Last Updated: March 13, 2019 at 9:02 am

Over 100 fourth graders at Forest Hills Elementary School recently completed the Colleton Animal Commitment Education (CACE) program presented by Friends of Colleton County Animal Shelter (FoCCAS). The program helps students understand the importance of responsible pet ownership. Topics such as spay/neuter, prevention of heartworms, and safe introduction to unknown dogs are included. Steve Cinader and his service dogs, Mojo and Lucky Blue, also visit the classes.

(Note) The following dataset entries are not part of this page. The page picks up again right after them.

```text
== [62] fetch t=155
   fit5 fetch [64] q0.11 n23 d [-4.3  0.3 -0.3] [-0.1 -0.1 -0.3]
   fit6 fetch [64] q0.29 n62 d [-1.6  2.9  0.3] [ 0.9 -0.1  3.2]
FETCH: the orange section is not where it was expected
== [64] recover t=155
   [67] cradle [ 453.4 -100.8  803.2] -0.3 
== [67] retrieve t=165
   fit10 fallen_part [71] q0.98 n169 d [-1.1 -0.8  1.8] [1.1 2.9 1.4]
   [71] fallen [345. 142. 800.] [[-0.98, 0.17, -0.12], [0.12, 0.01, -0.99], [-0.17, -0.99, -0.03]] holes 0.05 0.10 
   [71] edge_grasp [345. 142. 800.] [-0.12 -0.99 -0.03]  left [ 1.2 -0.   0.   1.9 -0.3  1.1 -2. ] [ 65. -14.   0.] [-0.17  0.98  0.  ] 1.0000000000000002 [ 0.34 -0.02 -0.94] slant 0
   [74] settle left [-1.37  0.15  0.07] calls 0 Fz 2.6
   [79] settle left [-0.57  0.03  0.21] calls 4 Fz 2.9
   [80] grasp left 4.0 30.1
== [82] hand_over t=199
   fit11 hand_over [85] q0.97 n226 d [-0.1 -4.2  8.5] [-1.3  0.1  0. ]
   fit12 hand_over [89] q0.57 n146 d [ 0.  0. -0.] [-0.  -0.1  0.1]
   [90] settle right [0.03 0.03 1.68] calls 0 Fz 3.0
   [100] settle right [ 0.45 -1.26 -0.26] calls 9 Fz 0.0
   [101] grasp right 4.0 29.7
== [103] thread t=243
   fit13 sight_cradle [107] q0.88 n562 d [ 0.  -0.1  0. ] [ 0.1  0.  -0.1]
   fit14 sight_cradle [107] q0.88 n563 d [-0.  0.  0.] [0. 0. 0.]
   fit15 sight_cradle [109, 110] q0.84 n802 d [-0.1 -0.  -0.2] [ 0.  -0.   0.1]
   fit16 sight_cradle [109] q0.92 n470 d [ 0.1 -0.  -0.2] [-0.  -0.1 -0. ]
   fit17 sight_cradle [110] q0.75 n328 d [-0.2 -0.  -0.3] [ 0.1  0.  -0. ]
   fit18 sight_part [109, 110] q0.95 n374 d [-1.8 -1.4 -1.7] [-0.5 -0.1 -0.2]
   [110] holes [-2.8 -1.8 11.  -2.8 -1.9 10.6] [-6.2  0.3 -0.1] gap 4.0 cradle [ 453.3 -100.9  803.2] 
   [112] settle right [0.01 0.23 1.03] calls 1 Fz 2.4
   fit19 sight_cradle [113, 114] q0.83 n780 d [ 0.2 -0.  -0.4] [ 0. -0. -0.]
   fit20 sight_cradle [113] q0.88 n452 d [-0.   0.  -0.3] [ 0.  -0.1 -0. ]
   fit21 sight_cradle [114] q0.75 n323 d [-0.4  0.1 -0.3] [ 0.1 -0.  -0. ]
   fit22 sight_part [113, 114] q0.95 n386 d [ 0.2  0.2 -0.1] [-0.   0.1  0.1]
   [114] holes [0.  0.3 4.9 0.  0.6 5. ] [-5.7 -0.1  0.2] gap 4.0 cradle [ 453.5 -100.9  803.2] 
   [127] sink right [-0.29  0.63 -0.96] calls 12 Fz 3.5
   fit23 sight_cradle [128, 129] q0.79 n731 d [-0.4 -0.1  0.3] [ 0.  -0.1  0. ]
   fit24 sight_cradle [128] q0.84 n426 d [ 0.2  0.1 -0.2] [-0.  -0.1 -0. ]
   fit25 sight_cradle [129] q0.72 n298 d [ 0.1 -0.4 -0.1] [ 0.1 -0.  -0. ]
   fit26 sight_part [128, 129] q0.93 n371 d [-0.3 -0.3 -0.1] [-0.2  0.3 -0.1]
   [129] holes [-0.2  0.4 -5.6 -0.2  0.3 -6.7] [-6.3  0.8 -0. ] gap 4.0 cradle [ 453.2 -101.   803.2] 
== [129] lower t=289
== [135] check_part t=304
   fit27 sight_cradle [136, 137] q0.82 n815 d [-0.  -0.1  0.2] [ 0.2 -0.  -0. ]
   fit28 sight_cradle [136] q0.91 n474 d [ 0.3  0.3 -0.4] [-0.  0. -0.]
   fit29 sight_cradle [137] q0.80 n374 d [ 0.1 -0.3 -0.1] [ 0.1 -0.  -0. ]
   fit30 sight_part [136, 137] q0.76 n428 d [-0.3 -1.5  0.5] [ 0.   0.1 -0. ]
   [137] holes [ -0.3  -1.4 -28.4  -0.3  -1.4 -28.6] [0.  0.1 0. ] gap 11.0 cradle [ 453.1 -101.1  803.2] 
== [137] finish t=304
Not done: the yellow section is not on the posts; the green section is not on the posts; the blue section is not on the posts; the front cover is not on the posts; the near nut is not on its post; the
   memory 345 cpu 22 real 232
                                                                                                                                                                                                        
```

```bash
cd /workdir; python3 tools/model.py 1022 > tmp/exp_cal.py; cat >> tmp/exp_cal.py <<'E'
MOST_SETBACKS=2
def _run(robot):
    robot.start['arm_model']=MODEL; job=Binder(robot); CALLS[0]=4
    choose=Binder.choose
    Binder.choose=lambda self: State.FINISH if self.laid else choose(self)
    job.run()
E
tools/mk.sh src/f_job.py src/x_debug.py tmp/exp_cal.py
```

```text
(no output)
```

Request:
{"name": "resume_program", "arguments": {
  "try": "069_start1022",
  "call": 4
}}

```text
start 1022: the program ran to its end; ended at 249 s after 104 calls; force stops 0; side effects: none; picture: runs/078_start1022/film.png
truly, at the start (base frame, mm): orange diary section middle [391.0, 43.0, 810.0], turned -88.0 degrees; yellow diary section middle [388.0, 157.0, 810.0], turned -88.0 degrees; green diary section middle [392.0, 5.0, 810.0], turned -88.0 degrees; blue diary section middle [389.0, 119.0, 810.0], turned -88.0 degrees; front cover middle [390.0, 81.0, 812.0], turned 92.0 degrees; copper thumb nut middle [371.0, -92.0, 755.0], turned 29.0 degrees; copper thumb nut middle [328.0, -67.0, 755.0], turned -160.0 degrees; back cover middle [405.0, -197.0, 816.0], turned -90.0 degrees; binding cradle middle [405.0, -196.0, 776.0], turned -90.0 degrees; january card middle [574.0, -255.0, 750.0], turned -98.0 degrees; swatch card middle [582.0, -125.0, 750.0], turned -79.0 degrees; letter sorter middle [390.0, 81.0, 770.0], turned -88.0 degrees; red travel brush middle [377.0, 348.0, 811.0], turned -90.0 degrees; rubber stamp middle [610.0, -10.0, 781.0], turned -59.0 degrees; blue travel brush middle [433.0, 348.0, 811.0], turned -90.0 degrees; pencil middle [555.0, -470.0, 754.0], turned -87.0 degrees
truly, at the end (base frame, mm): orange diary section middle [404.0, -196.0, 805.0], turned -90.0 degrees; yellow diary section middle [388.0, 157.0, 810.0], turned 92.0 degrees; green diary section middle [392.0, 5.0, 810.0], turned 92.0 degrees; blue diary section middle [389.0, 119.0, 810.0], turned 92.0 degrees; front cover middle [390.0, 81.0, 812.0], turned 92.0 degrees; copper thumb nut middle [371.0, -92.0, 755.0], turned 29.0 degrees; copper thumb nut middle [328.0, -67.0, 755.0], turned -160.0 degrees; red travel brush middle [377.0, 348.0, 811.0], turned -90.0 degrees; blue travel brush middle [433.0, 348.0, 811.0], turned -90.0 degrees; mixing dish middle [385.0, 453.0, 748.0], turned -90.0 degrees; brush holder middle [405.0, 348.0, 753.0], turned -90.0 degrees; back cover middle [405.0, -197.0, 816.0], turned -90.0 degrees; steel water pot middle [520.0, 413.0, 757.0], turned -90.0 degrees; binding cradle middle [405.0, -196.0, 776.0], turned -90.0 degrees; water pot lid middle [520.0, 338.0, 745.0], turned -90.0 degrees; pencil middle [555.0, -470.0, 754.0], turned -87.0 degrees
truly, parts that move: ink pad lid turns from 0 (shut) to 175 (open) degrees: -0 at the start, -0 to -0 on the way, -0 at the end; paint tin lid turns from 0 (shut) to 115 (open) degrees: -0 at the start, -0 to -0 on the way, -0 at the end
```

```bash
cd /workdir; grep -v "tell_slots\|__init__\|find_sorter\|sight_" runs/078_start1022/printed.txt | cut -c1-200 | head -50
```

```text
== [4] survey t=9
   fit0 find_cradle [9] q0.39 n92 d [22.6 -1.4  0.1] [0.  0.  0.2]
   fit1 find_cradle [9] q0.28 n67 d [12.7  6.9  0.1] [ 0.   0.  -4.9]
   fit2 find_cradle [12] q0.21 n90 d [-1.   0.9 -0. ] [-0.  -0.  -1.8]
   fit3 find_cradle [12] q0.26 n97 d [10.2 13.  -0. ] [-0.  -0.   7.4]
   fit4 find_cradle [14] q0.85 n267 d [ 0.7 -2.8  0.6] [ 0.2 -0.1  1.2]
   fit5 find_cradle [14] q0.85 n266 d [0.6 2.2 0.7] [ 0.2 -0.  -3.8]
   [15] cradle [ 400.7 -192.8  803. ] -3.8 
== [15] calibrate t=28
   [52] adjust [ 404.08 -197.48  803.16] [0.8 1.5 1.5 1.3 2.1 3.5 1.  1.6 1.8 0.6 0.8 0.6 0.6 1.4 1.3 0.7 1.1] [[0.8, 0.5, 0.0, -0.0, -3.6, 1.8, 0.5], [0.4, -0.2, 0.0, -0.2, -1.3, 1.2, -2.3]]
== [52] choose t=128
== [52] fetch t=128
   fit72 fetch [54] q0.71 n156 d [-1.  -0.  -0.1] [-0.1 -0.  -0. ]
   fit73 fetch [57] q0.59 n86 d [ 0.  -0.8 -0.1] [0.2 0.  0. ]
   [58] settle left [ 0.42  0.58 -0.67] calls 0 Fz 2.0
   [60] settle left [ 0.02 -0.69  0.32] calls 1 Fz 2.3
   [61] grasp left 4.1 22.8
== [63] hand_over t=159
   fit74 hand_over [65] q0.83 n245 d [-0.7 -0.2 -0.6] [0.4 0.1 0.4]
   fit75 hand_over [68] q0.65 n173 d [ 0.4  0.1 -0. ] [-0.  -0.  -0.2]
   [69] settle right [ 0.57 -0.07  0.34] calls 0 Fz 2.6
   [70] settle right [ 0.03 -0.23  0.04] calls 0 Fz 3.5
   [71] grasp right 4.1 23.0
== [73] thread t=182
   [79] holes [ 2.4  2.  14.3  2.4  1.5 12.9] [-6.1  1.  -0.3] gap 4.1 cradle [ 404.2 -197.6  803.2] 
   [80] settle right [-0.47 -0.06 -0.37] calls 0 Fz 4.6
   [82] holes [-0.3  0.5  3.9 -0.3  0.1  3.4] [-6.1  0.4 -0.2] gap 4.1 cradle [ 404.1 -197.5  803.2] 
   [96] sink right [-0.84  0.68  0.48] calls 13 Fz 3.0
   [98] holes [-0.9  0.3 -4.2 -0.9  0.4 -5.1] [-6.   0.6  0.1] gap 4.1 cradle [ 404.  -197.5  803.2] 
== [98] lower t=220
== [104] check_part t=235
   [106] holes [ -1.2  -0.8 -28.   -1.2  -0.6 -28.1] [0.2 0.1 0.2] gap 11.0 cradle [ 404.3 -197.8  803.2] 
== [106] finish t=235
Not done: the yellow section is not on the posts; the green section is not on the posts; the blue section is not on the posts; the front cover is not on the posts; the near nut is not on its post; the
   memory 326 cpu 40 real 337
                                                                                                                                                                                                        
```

Each student has an opportunity to enter a Speuter (spay/neuter) Essay contest. This year’s winner at FHE was fourth-grader Trip Norris, son of Aileen and Marshall Norris. His award was presented March 5 at the graduation ceremony. Also attending were instructors Janice Young, Carol Armentrout and Dr. Rebecca Hughes. Guests included FoCCAS President Jeanette Neal, Mayor Bill Young and Steve Cinader and his service dogs, Mojo and Lucky Blue.
The CACE program is in its fifth year and is organized by Carol Armentrout, Dr. Rebecca Hughes and Janice Young. The program is designed to help young people understand the importance of responsible pet ownership. Mini-programs about dog safety are also presented to 4K and 5K student around the county.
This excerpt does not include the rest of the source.